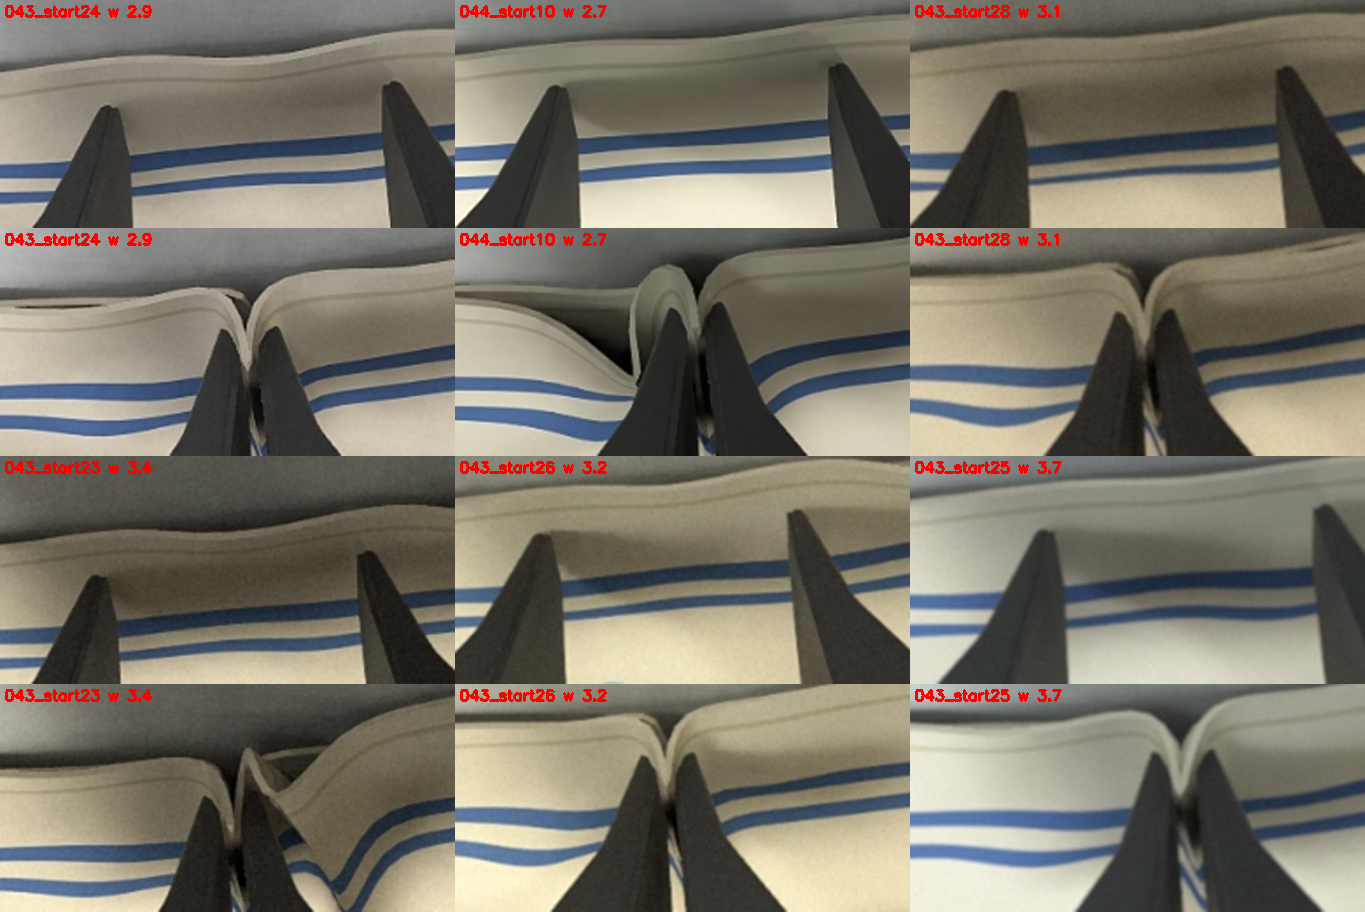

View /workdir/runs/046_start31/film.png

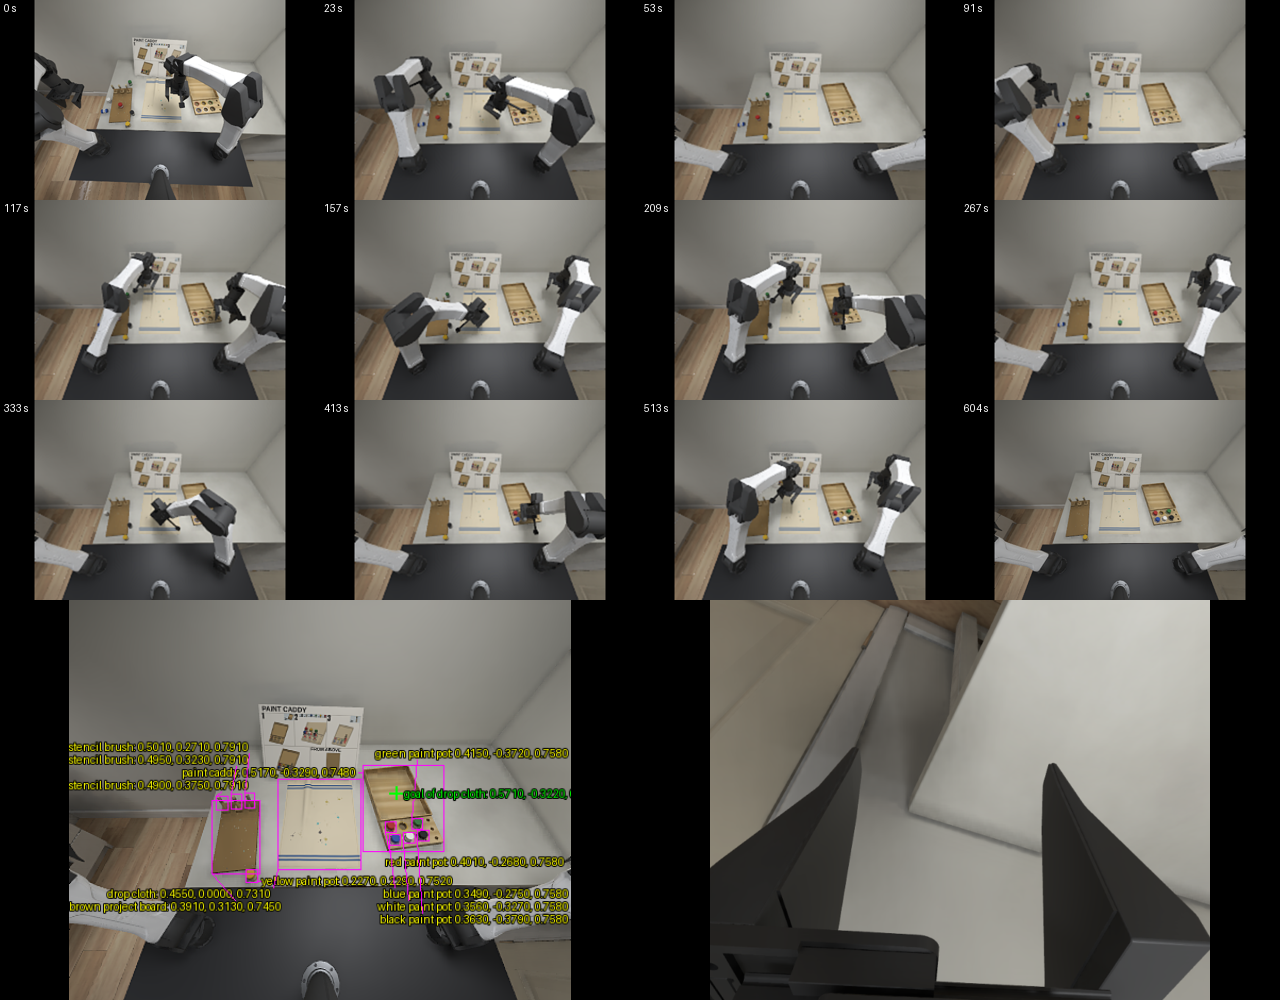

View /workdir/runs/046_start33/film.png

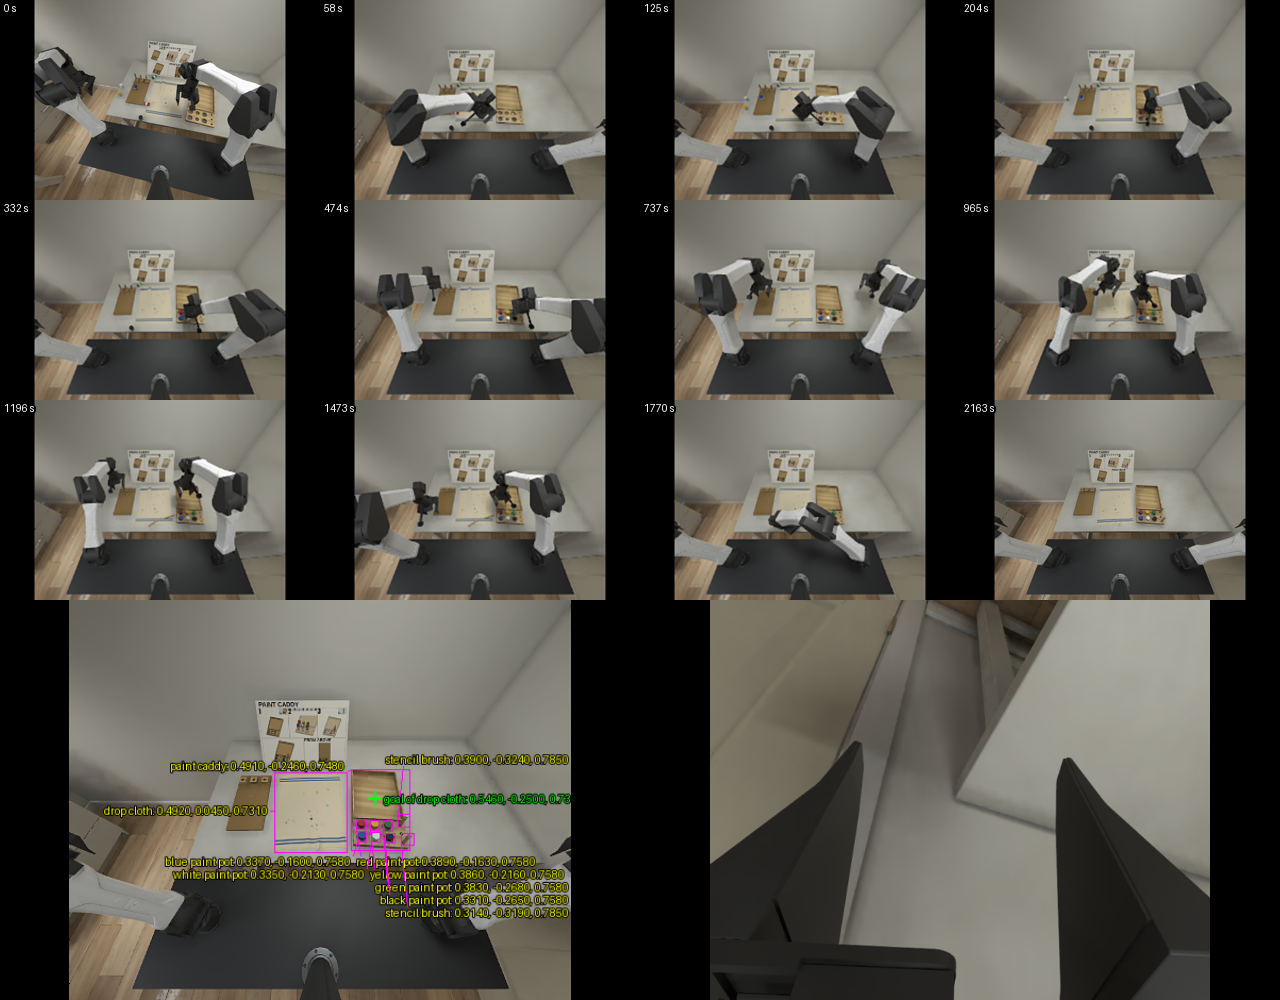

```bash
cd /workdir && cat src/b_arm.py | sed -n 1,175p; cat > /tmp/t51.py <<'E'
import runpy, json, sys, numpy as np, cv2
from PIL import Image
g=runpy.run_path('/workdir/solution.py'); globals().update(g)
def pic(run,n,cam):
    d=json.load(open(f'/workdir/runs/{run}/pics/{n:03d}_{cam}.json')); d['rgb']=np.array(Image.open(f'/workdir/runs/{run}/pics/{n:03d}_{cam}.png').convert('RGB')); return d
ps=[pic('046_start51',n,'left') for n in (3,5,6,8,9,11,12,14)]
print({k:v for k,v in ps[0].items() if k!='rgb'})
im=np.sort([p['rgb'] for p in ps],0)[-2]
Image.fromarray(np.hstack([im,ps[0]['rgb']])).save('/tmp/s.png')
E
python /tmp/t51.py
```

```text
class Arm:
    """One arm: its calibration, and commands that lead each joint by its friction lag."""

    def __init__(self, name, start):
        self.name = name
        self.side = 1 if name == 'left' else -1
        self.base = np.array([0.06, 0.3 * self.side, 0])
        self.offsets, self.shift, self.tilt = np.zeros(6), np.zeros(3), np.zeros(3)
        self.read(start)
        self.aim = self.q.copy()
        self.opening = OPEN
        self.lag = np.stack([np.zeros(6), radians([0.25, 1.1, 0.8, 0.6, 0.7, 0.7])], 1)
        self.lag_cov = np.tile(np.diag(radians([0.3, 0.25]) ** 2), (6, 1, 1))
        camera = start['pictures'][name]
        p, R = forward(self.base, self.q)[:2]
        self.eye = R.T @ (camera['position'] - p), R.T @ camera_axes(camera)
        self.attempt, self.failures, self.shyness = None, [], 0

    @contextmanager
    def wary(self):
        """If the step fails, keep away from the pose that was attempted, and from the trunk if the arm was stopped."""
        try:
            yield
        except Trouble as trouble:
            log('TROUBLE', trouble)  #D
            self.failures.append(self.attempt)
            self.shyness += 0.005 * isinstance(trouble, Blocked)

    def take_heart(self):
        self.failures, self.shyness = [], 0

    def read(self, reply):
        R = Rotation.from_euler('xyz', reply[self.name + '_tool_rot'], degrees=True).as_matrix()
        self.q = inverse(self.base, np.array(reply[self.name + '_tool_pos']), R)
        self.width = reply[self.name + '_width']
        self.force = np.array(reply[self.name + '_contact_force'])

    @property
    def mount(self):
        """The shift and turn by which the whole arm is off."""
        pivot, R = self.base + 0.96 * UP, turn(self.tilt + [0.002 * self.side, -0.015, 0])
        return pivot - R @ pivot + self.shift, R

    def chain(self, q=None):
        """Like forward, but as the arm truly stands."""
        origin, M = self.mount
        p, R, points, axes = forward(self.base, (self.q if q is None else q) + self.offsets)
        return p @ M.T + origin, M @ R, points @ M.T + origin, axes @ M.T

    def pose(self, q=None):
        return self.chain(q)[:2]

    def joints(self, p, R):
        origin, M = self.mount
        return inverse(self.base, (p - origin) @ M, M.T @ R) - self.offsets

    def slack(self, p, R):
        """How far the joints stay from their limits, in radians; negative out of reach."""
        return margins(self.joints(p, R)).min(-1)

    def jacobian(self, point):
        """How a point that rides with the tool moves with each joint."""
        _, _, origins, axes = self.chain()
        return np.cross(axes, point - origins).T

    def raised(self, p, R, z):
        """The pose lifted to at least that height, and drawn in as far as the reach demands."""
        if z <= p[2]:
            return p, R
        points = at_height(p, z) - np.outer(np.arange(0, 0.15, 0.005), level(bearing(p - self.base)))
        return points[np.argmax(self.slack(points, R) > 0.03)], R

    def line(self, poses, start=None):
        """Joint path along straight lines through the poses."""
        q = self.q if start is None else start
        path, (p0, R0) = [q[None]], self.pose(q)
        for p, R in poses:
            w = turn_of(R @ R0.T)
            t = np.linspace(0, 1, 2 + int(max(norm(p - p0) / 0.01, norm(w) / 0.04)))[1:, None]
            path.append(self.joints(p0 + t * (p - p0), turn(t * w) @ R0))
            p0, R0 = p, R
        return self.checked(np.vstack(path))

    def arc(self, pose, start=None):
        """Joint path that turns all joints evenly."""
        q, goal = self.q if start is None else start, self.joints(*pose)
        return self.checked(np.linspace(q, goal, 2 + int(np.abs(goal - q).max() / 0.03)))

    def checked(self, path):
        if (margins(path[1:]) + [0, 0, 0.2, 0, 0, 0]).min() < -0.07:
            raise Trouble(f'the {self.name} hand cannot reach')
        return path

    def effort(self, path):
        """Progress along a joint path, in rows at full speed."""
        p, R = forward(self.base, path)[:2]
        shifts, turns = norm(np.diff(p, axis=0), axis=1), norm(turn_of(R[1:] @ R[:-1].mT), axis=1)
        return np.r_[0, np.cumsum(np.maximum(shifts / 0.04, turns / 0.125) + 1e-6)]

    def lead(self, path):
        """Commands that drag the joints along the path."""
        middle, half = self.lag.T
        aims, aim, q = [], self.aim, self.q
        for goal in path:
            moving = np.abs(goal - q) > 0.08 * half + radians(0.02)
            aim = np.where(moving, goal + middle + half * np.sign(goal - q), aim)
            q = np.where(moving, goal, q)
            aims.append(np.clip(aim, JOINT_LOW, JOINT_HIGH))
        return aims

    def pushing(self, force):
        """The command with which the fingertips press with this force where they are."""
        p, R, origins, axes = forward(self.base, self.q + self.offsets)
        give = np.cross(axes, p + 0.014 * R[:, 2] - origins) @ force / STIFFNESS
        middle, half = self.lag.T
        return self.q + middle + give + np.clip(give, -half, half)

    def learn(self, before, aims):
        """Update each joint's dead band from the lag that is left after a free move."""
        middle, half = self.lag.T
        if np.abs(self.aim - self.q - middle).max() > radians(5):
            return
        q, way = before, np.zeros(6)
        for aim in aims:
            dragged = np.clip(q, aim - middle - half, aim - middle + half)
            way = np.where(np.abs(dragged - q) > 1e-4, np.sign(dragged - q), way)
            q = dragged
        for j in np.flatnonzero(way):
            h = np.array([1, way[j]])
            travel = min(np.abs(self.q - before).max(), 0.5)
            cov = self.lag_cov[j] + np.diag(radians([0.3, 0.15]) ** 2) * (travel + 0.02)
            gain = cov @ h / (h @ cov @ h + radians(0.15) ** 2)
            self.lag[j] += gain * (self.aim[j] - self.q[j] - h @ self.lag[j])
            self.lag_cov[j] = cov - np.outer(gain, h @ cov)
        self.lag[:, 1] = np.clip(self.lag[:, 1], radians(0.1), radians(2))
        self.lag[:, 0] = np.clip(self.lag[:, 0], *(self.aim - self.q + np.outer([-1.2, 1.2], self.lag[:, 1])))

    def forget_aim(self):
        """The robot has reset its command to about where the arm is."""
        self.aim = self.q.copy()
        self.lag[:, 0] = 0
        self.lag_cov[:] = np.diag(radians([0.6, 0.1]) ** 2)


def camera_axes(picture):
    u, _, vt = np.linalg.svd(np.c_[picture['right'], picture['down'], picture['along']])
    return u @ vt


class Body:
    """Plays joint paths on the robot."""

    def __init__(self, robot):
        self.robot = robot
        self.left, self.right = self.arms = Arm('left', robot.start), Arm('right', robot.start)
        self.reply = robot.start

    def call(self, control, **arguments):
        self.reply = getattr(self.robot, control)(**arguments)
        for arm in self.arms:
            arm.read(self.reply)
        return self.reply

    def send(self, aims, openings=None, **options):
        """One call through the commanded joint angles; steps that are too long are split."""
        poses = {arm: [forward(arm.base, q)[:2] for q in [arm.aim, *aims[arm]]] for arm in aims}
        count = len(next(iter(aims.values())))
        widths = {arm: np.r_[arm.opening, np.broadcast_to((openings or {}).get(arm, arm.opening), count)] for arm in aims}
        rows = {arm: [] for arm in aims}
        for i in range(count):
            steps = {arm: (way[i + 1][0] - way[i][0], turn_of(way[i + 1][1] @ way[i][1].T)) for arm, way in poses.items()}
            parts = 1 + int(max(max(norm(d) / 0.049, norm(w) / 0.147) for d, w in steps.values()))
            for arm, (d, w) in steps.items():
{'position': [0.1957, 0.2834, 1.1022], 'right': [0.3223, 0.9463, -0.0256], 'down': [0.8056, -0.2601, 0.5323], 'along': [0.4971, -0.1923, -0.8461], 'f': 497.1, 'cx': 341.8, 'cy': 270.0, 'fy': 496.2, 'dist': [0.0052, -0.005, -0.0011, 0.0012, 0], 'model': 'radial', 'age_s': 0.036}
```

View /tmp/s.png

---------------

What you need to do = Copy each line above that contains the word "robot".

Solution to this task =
        """The robot has reset its command to about where the arm is."""
    """Plays joint paths on the robot."""
    def __init__(self, robot):
        self.robot = robot
        self.left, self.right = self.arms = Arm('left', robot.start), Arm('right', robot.start)
        self.reply = robot.start
        self.reply = getattr(self.robot, control)(**arguments)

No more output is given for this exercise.